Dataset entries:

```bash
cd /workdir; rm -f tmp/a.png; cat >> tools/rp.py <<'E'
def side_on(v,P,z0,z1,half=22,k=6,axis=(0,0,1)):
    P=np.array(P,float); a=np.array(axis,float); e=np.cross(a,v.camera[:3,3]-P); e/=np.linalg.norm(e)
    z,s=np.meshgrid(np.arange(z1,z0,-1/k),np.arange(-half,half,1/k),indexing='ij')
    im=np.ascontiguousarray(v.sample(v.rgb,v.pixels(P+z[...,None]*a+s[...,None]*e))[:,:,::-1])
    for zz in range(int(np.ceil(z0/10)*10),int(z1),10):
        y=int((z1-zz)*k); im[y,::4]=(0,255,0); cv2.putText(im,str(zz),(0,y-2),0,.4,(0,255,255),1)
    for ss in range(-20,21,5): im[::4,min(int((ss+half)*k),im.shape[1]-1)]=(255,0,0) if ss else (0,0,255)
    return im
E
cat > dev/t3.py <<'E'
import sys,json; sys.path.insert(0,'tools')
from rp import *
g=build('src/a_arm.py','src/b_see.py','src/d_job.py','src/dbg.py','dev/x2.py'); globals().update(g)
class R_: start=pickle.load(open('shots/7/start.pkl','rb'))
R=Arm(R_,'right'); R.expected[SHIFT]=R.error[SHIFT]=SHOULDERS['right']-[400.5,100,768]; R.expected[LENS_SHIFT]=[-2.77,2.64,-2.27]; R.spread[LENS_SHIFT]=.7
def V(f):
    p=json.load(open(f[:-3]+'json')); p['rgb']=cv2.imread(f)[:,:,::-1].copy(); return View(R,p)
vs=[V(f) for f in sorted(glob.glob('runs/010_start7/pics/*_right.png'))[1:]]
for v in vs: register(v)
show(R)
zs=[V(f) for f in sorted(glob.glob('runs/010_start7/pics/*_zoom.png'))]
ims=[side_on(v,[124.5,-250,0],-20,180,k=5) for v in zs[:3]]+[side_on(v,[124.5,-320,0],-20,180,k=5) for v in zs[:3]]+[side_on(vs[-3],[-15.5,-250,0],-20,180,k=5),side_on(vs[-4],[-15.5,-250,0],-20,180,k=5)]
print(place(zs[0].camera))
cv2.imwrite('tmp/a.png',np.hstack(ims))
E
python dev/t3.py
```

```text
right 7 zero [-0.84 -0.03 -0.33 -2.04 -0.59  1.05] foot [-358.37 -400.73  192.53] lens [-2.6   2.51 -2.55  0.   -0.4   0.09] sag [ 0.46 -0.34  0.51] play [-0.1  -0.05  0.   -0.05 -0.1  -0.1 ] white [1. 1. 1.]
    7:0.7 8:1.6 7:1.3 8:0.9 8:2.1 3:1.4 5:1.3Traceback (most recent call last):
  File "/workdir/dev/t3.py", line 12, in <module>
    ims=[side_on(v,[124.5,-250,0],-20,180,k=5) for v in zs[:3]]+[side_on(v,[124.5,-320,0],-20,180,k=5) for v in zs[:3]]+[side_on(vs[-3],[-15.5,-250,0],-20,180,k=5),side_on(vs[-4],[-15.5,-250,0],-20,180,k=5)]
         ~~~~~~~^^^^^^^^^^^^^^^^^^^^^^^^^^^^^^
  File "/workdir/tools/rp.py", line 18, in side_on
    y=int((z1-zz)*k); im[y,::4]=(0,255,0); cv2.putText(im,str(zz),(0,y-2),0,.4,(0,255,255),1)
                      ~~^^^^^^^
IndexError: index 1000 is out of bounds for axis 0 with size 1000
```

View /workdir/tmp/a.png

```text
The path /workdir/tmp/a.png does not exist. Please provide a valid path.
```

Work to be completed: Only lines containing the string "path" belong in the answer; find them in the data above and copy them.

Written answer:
import sys,json; sys.path.insert(0,'tools')
The path /workdir/tmp/a.png does not exist. Please provide a valid path.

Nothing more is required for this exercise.